DURHAM, N.C. (WNCN) – Residents who evacuated a Durham affordable housing community amid carbon monoxide concerns will be displaced for at least another week, officials said Friday.
There are still 127 unoccupied units left to inspect at McDougald Terrace, including the work being done Friday. Inspections of occupied units were completed Thursday.
Elevated carbon monoxide levels were found in 34 more units on Thursday, bringing the total thus far to 84 affected units.
About 270 families are in hotels, officials said. A community meeting will be held Saturday at 11 a.m. at Burton Elementary School. Transportation and lunch will be provided.
Sources sent CBS 17 photos of some of the gas appliances the company HVAC company tested for carbon monoxide.
In the photos, many of the appliances have collected dust and sources said that they have tested at dangerous levels of carbon monoxide.
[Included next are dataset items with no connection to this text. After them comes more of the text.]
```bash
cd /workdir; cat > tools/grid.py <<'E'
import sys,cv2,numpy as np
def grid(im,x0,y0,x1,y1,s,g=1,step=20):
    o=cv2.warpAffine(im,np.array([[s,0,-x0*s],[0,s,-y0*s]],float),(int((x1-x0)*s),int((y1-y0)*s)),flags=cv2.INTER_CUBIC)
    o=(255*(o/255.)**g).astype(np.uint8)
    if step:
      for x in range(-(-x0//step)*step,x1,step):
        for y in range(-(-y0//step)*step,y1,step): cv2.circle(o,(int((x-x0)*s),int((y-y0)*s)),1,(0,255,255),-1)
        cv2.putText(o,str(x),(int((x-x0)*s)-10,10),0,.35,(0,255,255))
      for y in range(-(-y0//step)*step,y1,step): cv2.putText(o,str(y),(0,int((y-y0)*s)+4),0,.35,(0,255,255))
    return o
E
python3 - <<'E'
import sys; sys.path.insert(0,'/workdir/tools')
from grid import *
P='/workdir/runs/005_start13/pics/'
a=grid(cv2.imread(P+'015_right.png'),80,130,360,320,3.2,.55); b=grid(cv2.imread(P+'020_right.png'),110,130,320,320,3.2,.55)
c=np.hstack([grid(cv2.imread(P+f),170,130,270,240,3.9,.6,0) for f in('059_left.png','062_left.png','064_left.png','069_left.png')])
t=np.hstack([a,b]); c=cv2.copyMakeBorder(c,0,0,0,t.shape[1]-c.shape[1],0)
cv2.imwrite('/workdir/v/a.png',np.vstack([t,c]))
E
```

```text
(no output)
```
One gas stove tested at 150 parts per million for carbon monoxide, which is a dangerous level, according to a course.
Sources have also told CBS 17 that there is improper venting in every single apartment at McDougald Terrace. However, sources said the main reason for the high carbon monoxide levels is the gas stoves.
CBS 17 has also learned from a source that the HVAC company is recommending that the gas stoves be replaced with electric stoves.
In addition, CBS 17 is told the HVAC company is also recommending all of the apartments have the gas shut off completely.
If this happens, then all the tenants will not be able to come back until new heaters are in place.
At a press conference on Friday afternoon, the Durham Housing Authority’s CEO Anthony Scott was not aware of the recommendations from the HVAC Company, Hay’s Heating and Air Conditioning.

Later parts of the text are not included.